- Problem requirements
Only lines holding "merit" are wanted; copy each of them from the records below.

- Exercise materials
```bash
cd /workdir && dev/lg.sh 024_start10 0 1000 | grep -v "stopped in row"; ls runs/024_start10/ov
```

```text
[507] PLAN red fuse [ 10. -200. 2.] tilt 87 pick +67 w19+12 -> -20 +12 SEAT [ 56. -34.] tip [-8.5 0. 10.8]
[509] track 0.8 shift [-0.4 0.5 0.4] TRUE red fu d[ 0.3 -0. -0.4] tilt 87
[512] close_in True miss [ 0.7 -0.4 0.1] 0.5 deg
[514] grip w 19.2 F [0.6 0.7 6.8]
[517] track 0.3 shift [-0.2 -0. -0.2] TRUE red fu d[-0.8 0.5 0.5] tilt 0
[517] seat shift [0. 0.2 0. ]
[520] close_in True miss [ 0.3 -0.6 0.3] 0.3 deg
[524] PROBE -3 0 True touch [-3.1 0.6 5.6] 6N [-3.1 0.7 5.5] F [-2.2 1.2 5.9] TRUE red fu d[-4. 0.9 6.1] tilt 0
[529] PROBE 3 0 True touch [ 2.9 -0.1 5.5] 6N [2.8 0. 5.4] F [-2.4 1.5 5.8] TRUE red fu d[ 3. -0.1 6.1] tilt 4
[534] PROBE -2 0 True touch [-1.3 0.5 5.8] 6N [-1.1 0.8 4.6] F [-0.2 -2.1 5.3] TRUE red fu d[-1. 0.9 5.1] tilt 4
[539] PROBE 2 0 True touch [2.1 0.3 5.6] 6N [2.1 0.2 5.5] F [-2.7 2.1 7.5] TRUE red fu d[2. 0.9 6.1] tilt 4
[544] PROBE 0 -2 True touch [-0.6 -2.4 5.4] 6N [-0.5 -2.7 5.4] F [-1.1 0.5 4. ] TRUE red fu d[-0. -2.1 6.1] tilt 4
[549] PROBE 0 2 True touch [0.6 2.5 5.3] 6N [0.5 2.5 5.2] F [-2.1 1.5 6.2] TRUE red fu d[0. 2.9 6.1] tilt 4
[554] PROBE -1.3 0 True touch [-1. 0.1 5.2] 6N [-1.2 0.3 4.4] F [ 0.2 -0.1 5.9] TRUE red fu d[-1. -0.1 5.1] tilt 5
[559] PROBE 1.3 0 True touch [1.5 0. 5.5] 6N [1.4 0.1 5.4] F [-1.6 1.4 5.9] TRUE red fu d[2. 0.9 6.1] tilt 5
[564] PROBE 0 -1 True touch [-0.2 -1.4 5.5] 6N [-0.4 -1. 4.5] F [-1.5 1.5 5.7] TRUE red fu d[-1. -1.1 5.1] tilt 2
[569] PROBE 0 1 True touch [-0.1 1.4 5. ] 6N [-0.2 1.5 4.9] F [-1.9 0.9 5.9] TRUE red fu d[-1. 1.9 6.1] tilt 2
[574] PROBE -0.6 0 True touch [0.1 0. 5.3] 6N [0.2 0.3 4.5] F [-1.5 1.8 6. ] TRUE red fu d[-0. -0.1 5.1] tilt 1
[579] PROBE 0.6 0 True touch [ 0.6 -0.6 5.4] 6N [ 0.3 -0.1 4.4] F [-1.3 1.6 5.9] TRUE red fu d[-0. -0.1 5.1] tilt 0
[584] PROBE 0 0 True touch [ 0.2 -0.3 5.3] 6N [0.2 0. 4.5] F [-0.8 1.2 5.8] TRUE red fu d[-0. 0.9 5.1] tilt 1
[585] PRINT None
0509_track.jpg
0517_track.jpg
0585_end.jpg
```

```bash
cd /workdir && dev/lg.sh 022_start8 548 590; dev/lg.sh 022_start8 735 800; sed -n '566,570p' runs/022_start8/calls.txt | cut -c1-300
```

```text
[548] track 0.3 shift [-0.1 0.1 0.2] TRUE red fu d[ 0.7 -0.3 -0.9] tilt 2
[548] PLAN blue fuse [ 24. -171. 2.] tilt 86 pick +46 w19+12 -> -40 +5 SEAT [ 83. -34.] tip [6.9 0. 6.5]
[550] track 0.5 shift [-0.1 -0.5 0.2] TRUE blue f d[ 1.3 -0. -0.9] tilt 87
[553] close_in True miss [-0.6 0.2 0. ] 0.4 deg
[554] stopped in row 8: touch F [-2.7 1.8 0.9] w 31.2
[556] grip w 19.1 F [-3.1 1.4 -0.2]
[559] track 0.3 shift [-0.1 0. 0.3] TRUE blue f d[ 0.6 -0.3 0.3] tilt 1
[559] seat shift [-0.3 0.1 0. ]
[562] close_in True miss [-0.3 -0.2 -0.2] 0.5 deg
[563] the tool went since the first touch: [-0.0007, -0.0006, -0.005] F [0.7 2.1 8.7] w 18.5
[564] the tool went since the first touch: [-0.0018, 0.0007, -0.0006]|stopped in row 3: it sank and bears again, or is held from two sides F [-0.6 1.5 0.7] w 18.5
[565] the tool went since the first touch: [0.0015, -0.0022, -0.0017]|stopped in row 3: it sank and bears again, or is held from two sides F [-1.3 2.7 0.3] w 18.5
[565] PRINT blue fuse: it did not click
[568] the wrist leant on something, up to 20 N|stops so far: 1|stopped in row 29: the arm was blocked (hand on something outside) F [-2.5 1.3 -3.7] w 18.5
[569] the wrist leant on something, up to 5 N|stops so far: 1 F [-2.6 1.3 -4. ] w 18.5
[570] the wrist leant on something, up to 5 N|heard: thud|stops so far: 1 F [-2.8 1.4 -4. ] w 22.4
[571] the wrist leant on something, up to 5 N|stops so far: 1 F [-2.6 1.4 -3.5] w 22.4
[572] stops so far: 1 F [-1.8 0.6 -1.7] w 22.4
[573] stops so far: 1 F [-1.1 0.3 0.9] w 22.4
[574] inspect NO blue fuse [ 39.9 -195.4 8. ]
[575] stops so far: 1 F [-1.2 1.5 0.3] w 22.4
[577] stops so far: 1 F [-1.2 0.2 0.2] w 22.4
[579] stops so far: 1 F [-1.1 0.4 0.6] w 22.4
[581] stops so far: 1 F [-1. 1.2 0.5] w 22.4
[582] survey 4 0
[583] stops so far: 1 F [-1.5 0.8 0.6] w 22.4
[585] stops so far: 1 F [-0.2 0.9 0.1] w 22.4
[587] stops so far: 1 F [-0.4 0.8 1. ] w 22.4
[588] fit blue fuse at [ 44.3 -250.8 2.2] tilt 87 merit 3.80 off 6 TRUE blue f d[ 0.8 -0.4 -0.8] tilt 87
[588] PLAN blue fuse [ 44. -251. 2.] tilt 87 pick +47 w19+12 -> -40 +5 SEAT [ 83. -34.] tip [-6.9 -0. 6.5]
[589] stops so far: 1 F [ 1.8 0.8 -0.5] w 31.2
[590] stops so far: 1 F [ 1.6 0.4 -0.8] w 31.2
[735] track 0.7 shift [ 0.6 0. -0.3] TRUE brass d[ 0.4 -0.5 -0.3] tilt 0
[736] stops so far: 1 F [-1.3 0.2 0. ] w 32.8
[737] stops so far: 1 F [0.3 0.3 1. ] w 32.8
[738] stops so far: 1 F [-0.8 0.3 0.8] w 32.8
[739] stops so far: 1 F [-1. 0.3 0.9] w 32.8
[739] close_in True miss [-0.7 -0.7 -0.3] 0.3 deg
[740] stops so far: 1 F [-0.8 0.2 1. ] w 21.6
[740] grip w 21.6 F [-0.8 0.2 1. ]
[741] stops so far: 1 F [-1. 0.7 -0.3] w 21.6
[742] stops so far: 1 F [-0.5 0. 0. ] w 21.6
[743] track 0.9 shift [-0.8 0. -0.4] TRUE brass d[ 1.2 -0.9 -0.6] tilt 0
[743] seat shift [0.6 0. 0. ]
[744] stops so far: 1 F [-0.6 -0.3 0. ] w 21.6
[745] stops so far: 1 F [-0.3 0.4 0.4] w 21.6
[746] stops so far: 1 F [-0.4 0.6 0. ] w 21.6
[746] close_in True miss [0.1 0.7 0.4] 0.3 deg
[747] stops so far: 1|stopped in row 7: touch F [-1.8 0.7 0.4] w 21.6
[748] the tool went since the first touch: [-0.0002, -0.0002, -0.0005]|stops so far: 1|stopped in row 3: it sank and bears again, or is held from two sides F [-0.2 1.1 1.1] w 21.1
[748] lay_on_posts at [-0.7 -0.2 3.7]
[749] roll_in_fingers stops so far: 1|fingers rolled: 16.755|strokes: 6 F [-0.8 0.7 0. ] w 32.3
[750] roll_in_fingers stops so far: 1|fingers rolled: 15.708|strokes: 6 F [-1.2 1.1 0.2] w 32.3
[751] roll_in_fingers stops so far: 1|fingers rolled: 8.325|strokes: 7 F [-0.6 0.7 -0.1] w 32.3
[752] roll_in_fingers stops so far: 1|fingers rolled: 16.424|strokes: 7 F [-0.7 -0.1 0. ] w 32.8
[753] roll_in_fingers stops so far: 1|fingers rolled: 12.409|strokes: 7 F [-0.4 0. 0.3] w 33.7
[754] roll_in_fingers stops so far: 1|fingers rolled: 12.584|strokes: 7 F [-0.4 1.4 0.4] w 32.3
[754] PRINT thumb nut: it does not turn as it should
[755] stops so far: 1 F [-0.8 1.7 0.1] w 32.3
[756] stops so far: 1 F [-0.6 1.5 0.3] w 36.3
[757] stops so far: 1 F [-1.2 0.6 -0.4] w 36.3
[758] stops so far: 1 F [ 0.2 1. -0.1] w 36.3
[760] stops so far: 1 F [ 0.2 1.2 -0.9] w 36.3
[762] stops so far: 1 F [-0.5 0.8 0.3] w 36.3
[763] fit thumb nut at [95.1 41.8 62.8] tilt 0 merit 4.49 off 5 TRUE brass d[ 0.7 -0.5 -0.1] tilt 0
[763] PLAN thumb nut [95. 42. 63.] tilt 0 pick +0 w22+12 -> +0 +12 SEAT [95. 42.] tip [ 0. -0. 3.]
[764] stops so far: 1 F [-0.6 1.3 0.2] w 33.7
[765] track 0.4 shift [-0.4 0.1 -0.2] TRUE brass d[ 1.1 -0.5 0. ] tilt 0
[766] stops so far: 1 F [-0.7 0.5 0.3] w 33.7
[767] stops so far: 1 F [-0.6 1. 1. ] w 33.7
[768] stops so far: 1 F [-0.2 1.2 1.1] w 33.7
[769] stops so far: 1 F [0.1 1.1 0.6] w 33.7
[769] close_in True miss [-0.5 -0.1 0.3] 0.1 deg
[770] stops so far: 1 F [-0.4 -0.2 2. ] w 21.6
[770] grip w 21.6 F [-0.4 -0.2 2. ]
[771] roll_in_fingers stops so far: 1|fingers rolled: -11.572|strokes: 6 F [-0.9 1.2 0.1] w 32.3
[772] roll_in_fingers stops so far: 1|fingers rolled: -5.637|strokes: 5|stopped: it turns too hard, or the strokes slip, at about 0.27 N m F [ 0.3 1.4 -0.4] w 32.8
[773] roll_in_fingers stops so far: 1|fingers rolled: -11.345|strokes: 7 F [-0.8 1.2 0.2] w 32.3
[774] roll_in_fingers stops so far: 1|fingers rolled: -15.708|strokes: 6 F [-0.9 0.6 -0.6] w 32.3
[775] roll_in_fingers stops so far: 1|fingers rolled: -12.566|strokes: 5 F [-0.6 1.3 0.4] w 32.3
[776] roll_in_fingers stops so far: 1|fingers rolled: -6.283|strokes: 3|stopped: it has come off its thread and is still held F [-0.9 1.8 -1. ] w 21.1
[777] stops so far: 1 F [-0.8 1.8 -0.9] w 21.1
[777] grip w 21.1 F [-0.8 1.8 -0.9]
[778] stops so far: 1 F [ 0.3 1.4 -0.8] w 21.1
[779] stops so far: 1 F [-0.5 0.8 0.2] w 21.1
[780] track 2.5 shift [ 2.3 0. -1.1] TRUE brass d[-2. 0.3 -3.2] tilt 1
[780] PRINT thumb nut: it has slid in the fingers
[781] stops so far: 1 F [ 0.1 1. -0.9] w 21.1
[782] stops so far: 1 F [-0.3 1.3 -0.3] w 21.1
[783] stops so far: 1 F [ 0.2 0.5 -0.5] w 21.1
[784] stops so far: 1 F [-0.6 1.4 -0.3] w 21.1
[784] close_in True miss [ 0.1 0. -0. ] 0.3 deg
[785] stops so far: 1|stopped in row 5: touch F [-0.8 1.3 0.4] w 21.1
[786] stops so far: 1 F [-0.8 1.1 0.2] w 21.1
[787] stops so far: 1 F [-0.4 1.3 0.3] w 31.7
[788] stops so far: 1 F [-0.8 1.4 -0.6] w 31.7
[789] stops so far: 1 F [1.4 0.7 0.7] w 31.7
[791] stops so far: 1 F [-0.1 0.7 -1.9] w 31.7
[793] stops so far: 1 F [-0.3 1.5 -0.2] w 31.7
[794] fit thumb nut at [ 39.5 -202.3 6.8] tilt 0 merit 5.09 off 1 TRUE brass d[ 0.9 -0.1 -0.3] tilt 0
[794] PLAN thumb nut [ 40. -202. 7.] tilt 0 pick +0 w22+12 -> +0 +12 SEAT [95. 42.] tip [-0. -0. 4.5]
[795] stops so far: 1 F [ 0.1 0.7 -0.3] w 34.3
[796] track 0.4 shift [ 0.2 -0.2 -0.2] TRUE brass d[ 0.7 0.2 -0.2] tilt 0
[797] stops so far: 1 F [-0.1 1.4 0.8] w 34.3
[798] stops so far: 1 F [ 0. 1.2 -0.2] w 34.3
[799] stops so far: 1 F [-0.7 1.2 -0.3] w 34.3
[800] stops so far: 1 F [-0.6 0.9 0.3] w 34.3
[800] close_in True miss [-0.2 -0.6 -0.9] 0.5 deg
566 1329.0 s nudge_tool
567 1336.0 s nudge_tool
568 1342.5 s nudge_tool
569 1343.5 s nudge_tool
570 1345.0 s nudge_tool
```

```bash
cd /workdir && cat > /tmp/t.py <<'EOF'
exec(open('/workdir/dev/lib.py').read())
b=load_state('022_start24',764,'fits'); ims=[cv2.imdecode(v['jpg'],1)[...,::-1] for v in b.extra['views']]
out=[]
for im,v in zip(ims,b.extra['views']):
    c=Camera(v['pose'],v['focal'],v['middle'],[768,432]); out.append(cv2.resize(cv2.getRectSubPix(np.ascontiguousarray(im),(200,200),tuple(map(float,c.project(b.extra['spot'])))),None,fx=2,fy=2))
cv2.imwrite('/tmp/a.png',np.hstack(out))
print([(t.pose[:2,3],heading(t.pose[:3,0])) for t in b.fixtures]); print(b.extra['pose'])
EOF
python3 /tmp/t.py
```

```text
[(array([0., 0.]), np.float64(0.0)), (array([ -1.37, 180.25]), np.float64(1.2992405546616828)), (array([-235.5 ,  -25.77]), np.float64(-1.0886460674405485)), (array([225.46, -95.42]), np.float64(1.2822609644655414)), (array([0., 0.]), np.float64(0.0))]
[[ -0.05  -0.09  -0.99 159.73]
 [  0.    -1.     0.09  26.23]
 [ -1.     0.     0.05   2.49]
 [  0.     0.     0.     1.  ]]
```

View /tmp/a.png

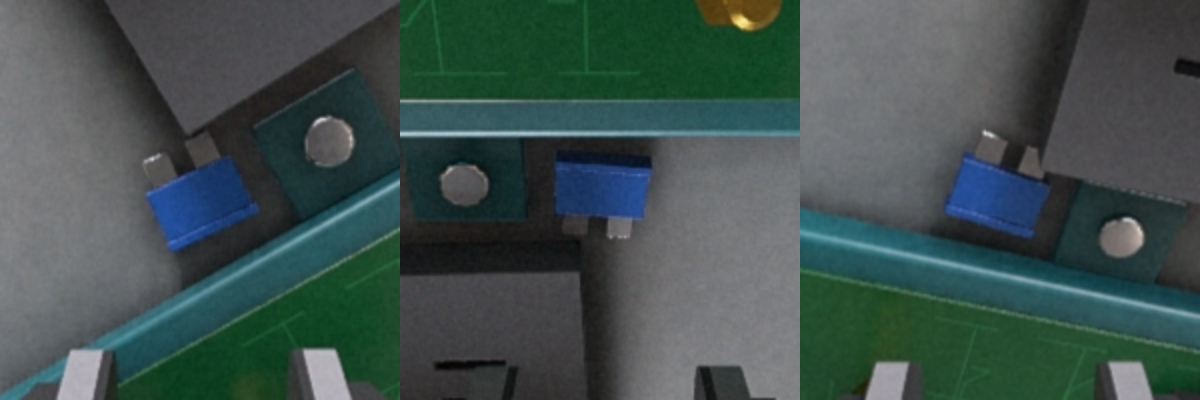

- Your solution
[588] fit blue fuse at [ 44.3 -250.8 2.2] tilt 87 merit 3.80 off 6 TRUE blue f d[ 0.8 -0.4 -0.8] tilt 87
[763] fit thumb nut at [95.1 41.8 62.8] tilt 0 merit 4.49 off 5 TRUE brass d[ 0.7 -0.5 -0.1] tilt 0
[794] fit thumb nut at [ 39.5 -202.3 6.8] tilt 0 merit 5.09 off 1 TRUE brass d[ 0.9 -0.1 -0.3] tilt 0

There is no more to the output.